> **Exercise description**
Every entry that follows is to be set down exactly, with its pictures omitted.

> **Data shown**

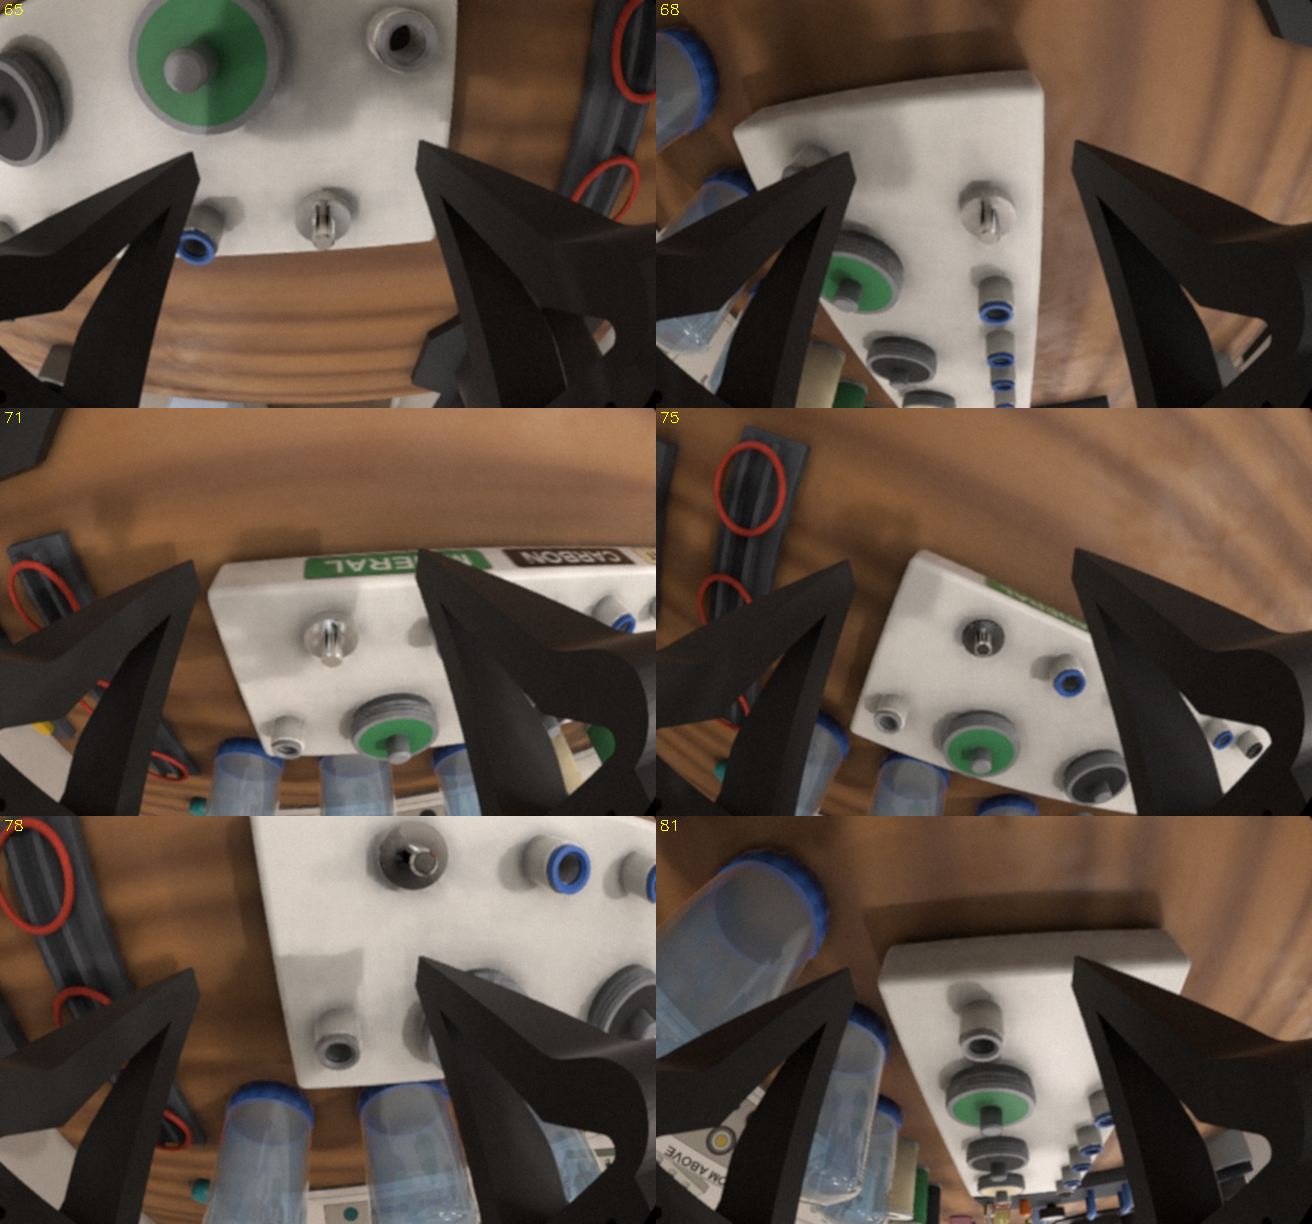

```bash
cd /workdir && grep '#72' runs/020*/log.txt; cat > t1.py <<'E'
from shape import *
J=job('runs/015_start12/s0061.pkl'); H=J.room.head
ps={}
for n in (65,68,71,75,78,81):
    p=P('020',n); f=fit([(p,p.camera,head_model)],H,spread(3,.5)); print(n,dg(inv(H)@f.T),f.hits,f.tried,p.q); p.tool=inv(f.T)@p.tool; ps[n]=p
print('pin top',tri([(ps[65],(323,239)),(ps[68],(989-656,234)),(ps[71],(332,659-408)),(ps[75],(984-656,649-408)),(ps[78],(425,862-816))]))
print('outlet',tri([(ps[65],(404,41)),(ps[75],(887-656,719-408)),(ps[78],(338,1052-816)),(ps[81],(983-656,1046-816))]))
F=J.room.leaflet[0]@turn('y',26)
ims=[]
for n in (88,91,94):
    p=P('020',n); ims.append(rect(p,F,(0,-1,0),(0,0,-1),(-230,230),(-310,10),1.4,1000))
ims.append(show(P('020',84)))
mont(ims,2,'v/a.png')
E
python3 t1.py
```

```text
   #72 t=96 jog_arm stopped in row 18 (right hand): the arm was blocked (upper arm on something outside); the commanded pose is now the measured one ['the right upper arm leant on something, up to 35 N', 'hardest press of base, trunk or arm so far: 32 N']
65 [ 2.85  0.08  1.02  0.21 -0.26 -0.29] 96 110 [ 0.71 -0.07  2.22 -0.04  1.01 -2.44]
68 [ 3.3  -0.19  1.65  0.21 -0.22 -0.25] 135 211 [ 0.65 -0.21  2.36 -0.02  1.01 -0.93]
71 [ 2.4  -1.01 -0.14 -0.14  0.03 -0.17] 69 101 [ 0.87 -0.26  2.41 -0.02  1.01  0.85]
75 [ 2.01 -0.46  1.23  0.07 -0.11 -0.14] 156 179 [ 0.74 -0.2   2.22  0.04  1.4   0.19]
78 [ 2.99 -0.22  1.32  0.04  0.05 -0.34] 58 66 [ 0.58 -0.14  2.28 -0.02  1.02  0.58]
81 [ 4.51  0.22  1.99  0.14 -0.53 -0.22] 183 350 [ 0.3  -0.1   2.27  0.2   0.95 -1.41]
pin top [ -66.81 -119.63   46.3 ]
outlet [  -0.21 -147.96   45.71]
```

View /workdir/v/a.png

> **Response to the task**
```bash
cd /workdir && grep '#72' runs/020*/log.txt; cat > t1.py <<'E'
from shape import *
J=job('runs/015_start12/s0061.pkl'); H=J.room.head
ps={}
for n in (65,68,71,75,78,81):
    p=P('020',n); f=fit([(p,p.camera,head_model)],H,spread(3,.5)); print(n,dg(inv(H)@f.T),f.hits,f.tried,p.q); p.tool=inv(f.T)@p.tool; ps[n]=p
print('pin top',tri([(ps[65],(323,239)),(ps[68],(989-656,234)),(ps[71],(332,659-408)),(ps[75],(984-656,649-408)),(ps[78],(425,862-816))]))
print('outlet',tri([(ps[65],(404,41)),(ps[75],(887-656,719-408)),(ps[78],(338,1052-816)),(ps[81],(983-656,1046-816))]))
F=J.room.leaflet[0]@turn('y',26)
ims=[]
for n in (88,91,94):
    p=P('020',n); ims.append(rect(p,F,(0,-1,0),(0,0,-1),(-230,230),(-310,10),1.4,1000))
ims.append(show(P('020',84)))
mont(ims,2,'v/a.png')
E
python3 t1.py
```

```text
   #72 t=96 jog_arm stopped in row 18 (right hand): the arm was blocked (upper arm on something outside); the commanded pose is now the measured one ['the right upper arm leant on something, up to 35 N', 'hardest press of base, trunk or arm so far: 32 N']
65 [ 2.85  0.08  1.02  0.21 -0.26 -0.29] 96 110 [ 0.71 -0.07  2.22 -0.04  1.01 -2.44]
68 [ 3.3  -0.19  1.65  0.21 -0.22 -0.25] 135 211 [ 0.65 -0.21  2.36 -0.02  1.01 -0.93]
71 [ 2.4  -1.01 -0.14 -0.14  0.03 -0.17] 69 101 [ 0.87 -0.26  2.41 -0.02  1.01  0.85]
75 [ 2.01 -0.46  1.23  0.07 -0.11 -0.14] 156 179 [ 0.74 -0.2   2.22  0.04  1.4   0.19]
78 [ 2.99 -0.22  1.32  0.04  0.05 -0.34] 58 66 [ 0.58 -0.14  2.28 -0.02  1.02  0.58]
81 [ 4.51  0.22  1.99  0.14 -0.53 -0.22] 183 350 [ 0.3  -0.1   2.27  0.2   0.95 -1.41]
pin top [ -66.81 -119.63   46.3 ]
outlet [  -0.21 -147.96   45.71]
```

View /workdir/v/a.png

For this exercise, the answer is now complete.